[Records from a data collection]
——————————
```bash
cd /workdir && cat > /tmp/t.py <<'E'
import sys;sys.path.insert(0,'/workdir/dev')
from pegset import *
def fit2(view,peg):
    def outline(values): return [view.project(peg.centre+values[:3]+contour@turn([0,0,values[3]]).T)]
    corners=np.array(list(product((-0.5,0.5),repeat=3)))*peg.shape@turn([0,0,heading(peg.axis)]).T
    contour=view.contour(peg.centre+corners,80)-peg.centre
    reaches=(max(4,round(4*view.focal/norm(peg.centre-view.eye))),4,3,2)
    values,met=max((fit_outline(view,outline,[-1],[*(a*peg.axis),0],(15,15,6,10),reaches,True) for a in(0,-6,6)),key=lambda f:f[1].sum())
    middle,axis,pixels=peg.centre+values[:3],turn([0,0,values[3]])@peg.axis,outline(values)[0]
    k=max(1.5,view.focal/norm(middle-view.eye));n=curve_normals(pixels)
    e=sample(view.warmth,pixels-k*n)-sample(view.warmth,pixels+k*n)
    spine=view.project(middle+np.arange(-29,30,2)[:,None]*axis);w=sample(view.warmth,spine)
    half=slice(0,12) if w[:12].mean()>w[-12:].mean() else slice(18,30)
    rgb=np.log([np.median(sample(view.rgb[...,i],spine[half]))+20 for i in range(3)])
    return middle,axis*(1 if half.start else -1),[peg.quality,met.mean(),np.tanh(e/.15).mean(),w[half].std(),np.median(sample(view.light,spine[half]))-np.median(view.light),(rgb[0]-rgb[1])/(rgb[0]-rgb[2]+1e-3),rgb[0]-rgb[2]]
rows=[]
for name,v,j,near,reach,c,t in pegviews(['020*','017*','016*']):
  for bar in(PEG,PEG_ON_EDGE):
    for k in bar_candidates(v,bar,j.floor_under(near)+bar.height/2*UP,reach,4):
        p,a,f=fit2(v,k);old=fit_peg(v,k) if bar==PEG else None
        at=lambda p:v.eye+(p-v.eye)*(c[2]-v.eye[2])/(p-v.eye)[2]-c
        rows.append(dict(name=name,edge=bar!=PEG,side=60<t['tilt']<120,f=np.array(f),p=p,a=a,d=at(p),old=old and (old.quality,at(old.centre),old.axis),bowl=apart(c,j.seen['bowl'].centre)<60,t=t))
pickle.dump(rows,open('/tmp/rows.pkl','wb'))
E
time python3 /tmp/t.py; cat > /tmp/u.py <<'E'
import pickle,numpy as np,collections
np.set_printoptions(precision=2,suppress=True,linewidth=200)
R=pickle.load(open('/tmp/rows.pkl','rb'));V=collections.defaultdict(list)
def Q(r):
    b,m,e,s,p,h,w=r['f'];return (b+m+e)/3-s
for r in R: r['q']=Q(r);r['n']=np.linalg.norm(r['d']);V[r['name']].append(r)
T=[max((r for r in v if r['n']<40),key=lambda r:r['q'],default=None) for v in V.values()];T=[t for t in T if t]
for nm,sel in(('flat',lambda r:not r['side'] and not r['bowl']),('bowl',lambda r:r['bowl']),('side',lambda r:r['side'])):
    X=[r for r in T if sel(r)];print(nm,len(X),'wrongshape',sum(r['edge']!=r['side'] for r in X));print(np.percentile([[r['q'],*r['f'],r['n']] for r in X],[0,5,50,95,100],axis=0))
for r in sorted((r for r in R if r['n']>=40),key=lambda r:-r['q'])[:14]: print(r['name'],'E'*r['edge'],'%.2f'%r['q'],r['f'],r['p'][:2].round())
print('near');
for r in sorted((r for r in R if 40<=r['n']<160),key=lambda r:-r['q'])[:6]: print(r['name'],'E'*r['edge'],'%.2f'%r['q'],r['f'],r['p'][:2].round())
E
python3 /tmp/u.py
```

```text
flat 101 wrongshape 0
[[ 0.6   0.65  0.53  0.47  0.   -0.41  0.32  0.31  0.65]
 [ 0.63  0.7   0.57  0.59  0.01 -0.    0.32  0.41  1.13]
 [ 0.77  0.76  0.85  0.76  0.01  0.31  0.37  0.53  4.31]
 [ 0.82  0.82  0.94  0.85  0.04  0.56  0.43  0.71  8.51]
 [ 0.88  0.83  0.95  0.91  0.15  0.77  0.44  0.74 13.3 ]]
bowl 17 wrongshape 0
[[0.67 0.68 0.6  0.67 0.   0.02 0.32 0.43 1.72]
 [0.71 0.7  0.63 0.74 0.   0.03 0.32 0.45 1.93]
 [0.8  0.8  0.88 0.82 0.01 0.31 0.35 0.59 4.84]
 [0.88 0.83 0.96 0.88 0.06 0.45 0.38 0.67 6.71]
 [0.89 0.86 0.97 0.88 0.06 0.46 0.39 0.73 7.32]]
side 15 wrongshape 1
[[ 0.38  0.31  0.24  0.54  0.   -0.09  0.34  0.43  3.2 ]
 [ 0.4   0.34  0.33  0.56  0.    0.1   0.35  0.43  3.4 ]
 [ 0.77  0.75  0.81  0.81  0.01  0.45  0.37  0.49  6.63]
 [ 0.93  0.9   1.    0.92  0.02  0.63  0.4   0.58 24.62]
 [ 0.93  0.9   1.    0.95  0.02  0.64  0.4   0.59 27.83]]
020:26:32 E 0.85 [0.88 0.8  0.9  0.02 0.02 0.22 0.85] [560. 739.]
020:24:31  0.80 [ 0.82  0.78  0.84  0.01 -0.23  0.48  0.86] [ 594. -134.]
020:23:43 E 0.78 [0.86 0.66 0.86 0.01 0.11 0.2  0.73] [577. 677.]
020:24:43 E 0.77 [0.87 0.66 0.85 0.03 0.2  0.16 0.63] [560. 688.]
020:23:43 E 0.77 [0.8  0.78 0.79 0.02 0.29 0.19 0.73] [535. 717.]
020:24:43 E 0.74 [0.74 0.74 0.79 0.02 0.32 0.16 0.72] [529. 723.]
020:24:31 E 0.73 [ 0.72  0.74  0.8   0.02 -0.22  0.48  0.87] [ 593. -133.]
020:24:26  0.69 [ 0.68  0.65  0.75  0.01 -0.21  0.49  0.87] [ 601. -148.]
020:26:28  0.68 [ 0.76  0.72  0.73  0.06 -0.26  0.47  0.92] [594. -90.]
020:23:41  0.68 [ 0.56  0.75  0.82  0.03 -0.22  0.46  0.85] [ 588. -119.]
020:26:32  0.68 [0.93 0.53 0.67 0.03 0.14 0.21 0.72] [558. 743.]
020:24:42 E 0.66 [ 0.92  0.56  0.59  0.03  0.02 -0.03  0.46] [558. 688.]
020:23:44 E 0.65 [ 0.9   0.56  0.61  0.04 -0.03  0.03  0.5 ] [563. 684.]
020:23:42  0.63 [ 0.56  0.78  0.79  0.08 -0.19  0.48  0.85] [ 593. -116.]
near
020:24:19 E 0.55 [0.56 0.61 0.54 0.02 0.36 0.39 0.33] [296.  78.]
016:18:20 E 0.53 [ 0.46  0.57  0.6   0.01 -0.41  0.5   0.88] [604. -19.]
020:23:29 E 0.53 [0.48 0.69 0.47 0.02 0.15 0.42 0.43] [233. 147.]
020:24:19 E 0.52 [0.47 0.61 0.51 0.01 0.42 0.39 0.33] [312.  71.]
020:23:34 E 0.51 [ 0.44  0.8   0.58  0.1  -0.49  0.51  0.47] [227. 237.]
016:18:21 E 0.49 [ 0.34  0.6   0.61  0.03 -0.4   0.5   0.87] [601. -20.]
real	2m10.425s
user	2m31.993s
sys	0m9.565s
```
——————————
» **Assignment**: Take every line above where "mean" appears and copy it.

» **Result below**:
    half=slice(0,12) if w[:12].mean()>w[-12:].mean() else slice(18,30)
    return middle,axis*(1 if half.start else -1),[peg.quality,met.mean(),np.tanh(e/.15).mean(),w[half].std(),np.median(sample(view.light,spine[half]))-np.median(view.light),(rgb[0]-rgb[1])/(rgb[0]-rgb[2]+1e-3),rgb[0]-rgb[2]]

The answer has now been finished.